There will be just one man among the government’s five independent law reform advisers by September. Until a couple of years ago, supporters of diversity complained ruefully that there were more members of the Law Commission for England and Wales called “Nick” — three out of five — than women.
The commission, which is celebrating its 60th anniversary this year, consists of a chair — currently the appeal judge Sir Peter Fraser — and four other commissioners. Yesterday, two new commissioners were appointed by the lord chancellor to fill vacancies, once of which has been covered on a temporary basis since last year.
Professor Lisa Webley will be the commissioner for property, family and trust law. She is currently the chair in legal education and research and the immediate past head and dean of Birmingham Law School, University of Birmingham. She holds a senior associate research fellowship at the Institute of Advanced Legal Studies, University of London as well as visiting professorships at other universities in England and Australia.

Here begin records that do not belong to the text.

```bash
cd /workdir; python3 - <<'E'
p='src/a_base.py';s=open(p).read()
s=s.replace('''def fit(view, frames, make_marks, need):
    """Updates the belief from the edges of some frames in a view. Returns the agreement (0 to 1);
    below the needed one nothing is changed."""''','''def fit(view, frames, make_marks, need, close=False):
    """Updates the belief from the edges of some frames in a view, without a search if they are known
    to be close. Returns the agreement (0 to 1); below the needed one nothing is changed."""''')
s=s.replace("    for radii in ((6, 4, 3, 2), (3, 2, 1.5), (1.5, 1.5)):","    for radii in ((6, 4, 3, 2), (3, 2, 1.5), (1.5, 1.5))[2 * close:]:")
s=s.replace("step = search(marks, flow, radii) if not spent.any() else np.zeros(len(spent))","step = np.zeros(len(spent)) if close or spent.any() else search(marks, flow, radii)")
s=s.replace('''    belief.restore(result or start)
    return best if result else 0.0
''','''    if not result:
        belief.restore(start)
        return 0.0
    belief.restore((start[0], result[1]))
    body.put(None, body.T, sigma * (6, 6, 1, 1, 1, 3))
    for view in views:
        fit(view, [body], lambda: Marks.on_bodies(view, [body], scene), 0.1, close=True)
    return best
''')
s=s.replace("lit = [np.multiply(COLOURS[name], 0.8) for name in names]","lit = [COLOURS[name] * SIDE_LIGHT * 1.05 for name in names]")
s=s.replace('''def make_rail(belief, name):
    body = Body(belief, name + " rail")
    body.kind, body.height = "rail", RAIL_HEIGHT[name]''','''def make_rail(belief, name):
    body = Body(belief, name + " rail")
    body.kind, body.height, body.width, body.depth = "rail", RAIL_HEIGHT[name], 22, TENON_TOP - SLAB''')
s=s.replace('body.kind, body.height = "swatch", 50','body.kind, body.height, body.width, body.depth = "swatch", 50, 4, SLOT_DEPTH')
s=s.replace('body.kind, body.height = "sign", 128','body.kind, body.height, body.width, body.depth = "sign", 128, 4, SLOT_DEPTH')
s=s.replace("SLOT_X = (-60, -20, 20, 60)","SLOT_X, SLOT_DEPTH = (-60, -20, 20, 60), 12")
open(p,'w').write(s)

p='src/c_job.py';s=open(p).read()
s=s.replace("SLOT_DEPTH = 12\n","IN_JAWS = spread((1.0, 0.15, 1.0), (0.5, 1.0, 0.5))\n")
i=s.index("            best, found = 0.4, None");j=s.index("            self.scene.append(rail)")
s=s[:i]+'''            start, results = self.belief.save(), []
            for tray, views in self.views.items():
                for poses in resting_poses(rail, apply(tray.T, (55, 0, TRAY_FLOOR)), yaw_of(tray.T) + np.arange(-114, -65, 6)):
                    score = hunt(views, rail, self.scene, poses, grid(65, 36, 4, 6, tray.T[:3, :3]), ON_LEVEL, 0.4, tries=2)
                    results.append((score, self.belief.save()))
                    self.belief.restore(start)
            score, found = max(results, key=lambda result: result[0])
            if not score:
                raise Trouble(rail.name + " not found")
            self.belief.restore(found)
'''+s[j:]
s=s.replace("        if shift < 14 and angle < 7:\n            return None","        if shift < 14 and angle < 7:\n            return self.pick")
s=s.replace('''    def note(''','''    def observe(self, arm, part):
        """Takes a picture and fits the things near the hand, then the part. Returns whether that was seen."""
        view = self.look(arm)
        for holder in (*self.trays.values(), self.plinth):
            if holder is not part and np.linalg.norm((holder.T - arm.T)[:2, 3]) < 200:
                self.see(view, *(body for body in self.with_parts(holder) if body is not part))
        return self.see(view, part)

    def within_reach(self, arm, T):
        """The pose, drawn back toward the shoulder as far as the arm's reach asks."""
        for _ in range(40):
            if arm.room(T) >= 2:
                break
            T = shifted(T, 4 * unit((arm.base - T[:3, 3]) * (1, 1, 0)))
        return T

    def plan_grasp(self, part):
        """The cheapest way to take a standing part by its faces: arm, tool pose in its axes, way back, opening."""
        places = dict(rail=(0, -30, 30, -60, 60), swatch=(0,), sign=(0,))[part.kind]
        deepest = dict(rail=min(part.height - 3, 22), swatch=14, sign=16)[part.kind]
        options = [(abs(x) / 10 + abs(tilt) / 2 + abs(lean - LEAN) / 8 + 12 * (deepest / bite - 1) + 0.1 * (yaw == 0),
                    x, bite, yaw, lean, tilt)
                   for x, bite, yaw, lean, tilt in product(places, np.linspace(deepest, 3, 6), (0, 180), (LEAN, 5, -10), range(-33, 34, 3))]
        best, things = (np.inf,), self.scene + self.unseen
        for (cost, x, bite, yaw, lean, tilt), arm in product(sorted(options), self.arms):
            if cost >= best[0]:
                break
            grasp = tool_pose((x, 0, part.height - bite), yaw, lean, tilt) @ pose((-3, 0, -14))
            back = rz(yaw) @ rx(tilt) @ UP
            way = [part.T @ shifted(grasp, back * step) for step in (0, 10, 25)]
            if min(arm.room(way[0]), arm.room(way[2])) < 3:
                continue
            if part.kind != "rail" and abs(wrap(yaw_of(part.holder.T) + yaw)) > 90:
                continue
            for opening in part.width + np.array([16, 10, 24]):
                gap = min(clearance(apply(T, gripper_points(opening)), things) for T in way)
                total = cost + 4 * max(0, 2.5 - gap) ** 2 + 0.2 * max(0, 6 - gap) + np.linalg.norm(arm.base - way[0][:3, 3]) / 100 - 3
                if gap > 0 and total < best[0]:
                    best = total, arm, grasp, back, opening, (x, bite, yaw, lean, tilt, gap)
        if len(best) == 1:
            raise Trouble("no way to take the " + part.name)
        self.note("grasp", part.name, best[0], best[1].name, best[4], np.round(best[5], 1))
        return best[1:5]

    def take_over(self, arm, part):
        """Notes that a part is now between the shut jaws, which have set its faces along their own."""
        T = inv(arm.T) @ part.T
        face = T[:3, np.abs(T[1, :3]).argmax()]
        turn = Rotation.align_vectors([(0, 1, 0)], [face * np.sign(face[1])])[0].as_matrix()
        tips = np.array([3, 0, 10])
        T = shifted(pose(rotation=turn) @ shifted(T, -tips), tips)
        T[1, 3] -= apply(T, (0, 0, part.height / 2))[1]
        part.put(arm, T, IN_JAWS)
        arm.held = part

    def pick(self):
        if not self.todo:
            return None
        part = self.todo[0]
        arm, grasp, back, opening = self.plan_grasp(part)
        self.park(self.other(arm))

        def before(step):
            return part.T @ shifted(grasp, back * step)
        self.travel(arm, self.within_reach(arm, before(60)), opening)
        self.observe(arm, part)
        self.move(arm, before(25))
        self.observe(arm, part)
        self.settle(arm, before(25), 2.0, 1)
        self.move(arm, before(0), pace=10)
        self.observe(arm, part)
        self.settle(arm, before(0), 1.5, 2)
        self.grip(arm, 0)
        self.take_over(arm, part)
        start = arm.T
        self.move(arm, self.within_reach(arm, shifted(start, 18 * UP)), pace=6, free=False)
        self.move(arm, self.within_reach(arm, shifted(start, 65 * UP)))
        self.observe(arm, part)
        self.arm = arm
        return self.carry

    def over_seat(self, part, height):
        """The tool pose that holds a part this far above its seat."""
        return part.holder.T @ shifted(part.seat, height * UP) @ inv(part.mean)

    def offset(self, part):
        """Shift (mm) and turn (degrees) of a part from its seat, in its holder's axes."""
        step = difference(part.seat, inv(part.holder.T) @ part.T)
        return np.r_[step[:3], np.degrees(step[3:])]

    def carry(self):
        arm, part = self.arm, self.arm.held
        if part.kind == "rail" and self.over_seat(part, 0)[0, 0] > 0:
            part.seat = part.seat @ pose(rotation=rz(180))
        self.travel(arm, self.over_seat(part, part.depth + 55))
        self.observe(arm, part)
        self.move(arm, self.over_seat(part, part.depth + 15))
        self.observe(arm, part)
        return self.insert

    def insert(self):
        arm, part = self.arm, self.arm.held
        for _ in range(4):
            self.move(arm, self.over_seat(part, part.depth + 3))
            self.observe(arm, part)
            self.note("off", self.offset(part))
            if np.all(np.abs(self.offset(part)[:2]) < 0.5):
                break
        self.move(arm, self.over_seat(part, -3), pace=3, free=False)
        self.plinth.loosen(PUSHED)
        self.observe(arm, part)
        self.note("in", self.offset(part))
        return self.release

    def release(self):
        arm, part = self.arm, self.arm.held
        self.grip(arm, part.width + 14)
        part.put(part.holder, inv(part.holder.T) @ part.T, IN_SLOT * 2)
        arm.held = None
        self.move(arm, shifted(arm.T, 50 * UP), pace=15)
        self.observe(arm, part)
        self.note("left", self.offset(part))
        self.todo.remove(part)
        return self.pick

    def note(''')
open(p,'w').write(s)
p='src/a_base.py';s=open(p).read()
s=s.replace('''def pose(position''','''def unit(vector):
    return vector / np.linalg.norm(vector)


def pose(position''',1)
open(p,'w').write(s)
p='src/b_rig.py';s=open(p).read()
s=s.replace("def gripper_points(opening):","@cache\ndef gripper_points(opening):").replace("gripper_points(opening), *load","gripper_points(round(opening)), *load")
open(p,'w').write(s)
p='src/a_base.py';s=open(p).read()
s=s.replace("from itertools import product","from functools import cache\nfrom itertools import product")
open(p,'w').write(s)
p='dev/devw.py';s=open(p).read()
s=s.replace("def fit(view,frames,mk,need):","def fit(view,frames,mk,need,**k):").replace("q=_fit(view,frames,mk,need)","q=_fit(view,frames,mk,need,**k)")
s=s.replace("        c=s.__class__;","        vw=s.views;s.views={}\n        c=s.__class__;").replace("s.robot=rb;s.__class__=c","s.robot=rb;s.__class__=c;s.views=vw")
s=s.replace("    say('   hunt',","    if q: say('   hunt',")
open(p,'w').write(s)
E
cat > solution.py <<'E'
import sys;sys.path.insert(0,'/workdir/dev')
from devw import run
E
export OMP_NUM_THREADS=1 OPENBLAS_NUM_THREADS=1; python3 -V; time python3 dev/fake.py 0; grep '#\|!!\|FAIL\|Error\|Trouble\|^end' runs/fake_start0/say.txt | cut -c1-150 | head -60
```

Professor Solène Rowan will be the commissioner for commercial and common law. She is currently the chair of contract law and vice-dean for students at the Dickson Poon School of Law, King’s College London. She is also an honorary professor at the Australian National University and a visiting professor at Paris Panthéon-Assas University.
Webley and Rowan join two other academics on the Law Commission.
Professor Alison Young was appointed as law commissioner for public law and law in Wales in March 2023. She is the Sir David Williams Professor of Public Law at the University of Cambridge, an academic associate at 39 Essex Chambers and an emeritus fellow of Hertford College, Oxford.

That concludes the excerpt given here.